Yesterday and today I decided to watch the first three. I had seen the first two many many years ago, but it has been awhile and I couldn’t really remember them completely, as I should, so I Netflixed them up and sat down with some beer to get in touch with my inner Willis.

The first two were just as I had remembered, absolutely awesome with many explosions and much death. Just my kind of movie. Add in all of the witty shit Willis says and you have the makings of a seizure inducing man-fest where we are force fed a dose of astounding badassness that the weak can’t survive.

I watched the third today for the first time ever and was so pumped at the end I blew up my house and several airplanes that were flying overhead with everyday household items I found laying around, just as John McClane would do.

I now have to wait for the most recent installment in this series to be delivered to me by the movie-monkeys inside Netflix’s warehouse. I hear it’s good, I can only imagine it would be because Bruce Willis is in it. That basically guarantees a hit. I don’t know why every movie doesn’t have Bruce Willis in it. Actually I do know, then there wouldn’t be any movie to be bad enough to make any of the others awesome. Because they’d all be awesome.

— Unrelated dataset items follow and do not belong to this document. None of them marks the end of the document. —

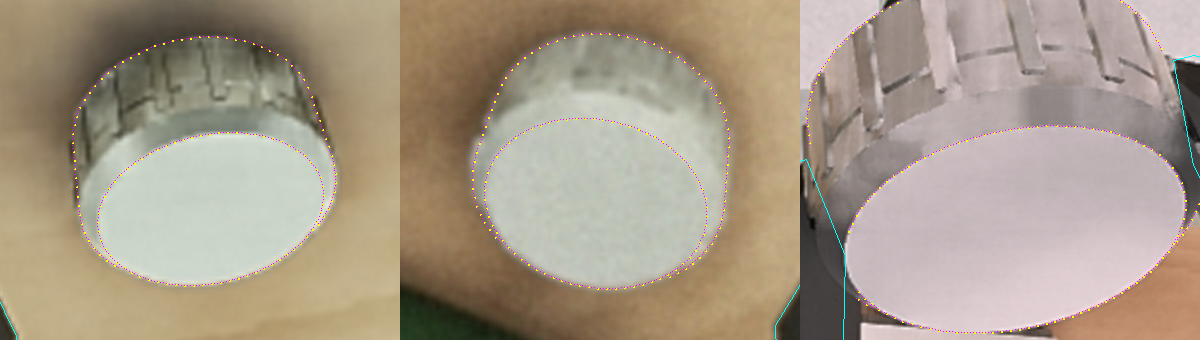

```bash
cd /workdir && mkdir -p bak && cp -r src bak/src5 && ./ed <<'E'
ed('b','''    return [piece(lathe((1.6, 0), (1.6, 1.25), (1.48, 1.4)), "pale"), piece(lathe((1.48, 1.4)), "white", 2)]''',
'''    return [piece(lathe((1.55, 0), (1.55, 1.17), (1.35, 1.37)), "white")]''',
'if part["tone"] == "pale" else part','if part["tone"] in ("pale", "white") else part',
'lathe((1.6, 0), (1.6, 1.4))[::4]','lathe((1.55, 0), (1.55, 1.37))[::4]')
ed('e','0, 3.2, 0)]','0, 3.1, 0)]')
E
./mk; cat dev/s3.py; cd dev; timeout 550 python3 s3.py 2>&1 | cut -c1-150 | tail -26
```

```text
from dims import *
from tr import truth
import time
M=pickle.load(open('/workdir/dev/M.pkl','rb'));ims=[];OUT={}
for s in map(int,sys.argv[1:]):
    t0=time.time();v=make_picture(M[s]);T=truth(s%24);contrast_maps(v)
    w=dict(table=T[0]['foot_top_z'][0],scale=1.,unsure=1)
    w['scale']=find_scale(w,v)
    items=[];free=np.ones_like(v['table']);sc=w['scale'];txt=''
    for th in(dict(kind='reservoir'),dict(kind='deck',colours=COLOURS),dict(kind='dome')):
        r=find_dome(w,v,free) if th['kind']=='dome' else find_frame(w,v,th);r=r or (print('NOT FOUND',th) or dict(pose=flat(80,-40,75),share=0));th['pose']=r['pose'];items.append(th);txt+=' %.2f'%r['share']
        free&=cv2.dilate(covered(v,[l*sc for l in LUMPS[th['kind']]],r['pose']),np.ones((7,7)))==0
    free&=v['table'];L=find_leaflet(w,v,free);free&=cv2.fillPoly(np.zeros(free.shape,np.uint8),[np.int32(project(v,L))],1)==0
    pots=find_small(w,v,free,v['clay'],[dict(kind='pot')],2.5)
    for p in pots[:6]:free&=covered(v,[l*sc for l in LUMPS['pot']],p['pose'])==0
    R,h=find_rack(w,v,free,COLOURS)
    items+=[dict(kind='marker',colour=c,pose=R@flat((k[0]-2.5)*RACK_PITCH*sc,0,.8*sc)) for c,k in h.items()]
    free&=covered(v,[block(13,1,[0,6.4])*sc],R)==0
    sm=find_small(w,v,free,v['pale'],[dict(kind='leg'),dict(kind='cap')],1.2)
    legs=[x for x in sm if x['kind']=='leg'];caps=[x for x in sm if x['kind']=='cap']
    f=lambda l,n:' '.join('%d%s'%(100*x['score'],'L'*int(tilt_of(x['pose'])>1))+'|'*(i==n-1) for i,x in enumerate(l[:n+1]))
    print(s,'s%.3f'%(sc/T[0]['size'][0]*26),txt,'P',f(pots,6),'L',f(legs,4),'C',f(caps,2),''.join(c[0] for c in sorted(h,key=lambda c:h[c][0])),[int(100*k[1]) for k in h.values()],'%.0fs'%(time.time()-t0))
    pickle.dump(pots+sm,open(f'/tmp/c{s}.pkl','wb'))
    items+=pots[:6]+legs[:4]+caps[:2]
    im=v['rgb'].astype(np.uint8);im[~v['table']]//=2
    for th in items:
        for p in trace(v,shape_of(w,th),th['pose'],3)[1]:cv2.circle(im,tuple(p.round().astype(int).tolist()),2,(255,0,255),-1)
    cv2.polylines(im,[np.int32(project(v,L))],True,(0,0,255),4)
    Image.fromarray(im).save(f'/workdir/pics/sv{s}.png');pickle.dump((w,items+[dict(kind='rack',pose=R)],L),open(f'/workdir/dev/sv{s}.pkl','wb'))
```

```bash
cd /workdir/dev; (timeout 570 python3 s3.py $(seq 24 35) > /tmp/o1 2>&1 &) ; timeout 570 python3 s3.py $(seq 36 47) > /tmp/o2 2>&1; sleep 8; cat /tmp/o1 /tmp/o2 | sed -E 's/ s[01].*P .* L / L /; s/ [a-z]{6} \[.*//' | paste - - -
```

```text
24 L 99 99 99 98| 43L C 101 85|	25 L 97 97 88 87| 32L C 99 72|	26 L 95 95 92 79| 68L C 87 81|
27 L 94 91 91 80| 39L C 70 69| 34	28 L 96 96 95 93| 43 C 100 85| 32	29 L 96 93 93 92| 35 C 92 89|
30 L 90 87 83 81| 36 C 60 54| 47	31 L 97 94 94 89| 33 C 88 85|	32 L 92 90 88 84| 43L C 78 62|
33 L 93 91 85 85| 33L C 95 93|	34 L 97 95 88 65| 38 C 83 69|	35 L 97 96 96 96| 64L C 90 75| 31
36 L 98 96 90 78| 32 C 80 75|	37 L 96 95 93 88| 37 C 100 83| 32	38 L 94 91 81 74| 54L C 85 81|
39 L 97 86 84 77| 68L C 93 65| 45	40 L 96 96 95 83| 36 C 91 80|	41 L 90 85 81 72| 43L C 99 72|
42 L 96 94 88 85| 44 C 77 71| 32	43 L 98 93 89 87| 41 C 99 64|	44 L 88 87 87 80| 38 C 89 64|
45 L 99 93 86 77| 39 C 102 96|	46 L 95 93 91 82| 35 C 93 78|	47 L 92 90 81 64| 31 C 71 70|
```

I could go off on all of the awesome actors who joined him in those first three movies, like Alan Rickman (Dogma, Quigley Down Under, Harry Potter 1-7, The Hitchhiker’s Guide To The Galaxy), Samuel L. Jackson (Jackie Brown, Coming To America, Goodfellas, Juice, Jurassic Park, Pulp Fiction, Kill Bill Vol. 2, Snakes On A Plane, Iron Man 1-2, 1408), William Sadler (Tale’s From The Crypt: Demon Knight, The Shawshank Redemption, Bill And Ted’s Bogus Journey, The Green Mile), Bonnie Bedelia (Die Hard 1-2, Salem’s Lot, Needful Things), and quite a few others I just didn’t feel like listing.

I could also go off on all of his own awesome flicks, like Hudson Hawk, The Last Boyscout, Death Becomes Her, National Lampoon’s Loaded Weapon 1, Pulp Fiction (with buddy Samuel L. Jackson), Four Rooms, Twelve Monkeys, Beavis And Butt-head Do America, The Fifth Element, The Sixth Sense, Armageddon, The Whole Nine/Ten Yards, Unbreakable (again with SLJ), Ocean’s Twelve, Sin City, Grindhouse or The Expendables, but I won’t.

I will say this, Expendables 2 is slated for 2012 and… AND… Die Hard 24/7, shooting is to begin in 2011 and Willis would like to see a final, part 6 done before John McClane retires for good. That’s right, Die Hard Part 5, 24/7 should be out by next year.

WOOHOO! All of this is so exciting and Bruce Willis is the fucking man. And about what I said earlier, about how he might just have the ability to change major things in peoples lives… Bruce Willis is so awesome that I think if he were gay, I’d let him fuck me in the ass. I wouldn’t say that for just anybody. I wouldn’t even allow it to happen for just anybody. Bruce Willis, Samuel L. Jackson, Angus Young, and that should about do it.